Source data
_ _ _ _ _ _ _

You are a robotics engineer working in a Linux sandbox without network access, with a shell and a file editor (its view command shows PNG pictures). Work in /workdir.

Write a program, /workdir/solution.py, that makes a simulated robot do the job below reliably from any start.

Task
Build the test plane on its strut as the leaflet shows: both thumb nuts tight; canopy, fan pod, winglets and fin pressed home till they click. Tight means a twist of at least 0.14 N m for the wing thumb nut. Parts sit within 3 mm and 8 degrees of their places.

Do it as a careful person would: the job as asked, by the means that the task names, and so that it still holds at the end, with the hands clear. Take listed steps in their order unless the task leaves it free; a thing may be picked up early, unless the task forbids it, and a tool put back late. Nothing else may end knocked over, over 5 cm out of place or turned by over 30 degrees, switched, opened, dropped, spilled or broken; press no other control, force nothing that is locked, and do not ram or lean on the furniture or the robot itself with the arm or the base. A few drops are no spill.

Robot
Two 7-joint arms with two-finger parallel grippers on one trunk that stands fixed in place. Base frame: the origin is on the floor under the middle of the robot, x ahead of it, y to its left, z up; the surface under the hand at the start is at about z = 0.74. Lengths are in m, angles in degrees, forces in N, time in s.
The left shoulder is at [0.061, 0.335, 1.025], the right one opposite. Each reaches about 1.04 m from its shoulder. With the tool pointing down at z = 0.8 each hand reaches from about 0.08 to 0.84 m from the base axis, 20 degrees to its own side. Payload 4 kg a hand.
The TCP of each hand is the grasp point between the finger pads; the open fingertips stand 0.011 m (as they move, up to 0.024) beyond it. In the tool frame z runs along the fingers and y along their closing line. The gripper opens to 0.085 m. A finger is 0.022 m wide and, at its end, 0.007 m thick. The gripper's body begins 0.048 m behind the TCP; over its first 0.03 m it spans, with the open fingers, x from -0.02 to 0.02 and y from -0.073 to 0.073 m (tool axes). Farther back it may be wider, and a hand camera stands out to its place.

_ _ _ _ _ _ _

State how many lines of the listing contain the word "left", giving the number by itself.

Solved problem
2